Neuropathic pain, also known as chronic pain, is rather resistant to current treatments. A new target, discovered by the universities of Montpellier and Strasbourg, seems to represent a breakthrough to avoid the "chronicization" of these pains.
The neuropathic pain, or neurogenic pain, is a particular form of chronic pain, where hypersensitivity to pain (hyperpathy, allodynia) and abnormal sensations (burning, tingling ...) predominate. It is linked to a dysfunction of the nervous system which can intervene at different levels (peripheral nerve, spinal cord or brain).
The problem is that conventional painkillers do not work for a pain that would affect almost 10% of the population (diabetes, shingles, MS, traumatic lesions ...). We have to resort to drugs psychotropic (antidepressants, anti-epileptics ...), but less than 50% of patients consider themselves to be really improved and the effect is slow to obtain (at least one month of treatment).
FLT3 and its key role in pain
A team of researchers from the Universities of Montpellier and Strasbourg have launched a research program on neuropathic pain that has led to the discovery of a receptor, FLT3, which seems to play a key role.
FLT3 is a tyrosine kinase and its receptor is expressed on the surface of blood stem cells and immune cells. In case of nerve injury, an influx of immune cells occurs at the site of the lesion and these cells secrete an inflammatory protein which, because of the lesion, can reach the FLT3 receptor on the nerve and bind with it. activate.
It is this FLT3 protein-receptor binding that activates a chemical cascade in the nervous system and leads to pain and its persistence: FLT3 intervenes in the foreground in the phenomenon of "chronicization" of pain.

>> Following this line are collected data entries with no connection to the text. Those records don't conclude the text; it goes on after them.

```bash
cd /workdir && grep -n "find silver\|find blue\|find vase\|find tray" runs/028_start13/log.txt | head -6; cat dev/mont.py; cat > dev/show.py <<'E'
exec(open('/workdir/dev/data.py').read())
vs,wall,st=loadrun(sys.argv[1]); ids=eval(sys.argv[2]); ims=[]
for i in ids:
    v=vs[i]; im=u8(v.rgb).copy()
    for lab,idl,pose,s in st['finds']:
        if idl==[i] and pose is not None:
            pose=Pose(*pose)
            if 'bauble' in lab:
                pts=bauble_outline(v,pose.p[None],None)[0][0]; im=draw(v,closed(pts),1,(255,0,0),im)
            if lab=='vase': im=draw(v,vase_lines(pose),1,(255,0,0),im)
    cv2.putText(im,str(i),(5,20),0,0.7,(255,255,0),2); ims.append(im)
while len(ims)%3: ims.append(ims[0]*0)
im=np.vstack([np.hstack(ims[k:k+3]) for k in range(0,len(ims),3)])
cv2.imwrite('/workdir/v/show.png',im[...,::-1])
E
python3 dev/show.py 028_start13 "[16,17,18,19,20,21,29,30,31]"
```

BDT001, a promising molecule
The research team therefore looked for an inhibitor of FLT3 by an original approach. They perfectly defined the 3-dimensional structure of the FLT3 receiver and searched in a database of 3 million molecules, which one could best suit in terms of complementary structure, as a key in a lock. With this approach, they discovered a molecule that seems very promising (BDT001) since it seems to perfectly block FLT3 and thus the cascade that leads to neuropathic pain.
Tested in an experimental model in mice, the new BDT001 molecule allows in less than 3 hours a significant reduction in hyperalgesia and allodynia. This effect lasted 48 hours with a single dose. These results are published in Nature Communications.
A development in progress
Other FLT3 inhibitors have been tried in the treatment of certain types of leukemia, but their development has been stopped because of the numerous side effects. BDT001 seems more promising from this point of view and has far fewer interactions with other drugs.
The researchers created a start-up to ensure the early stages of clinical development and have an injectable form for the first studies in humans in 2010.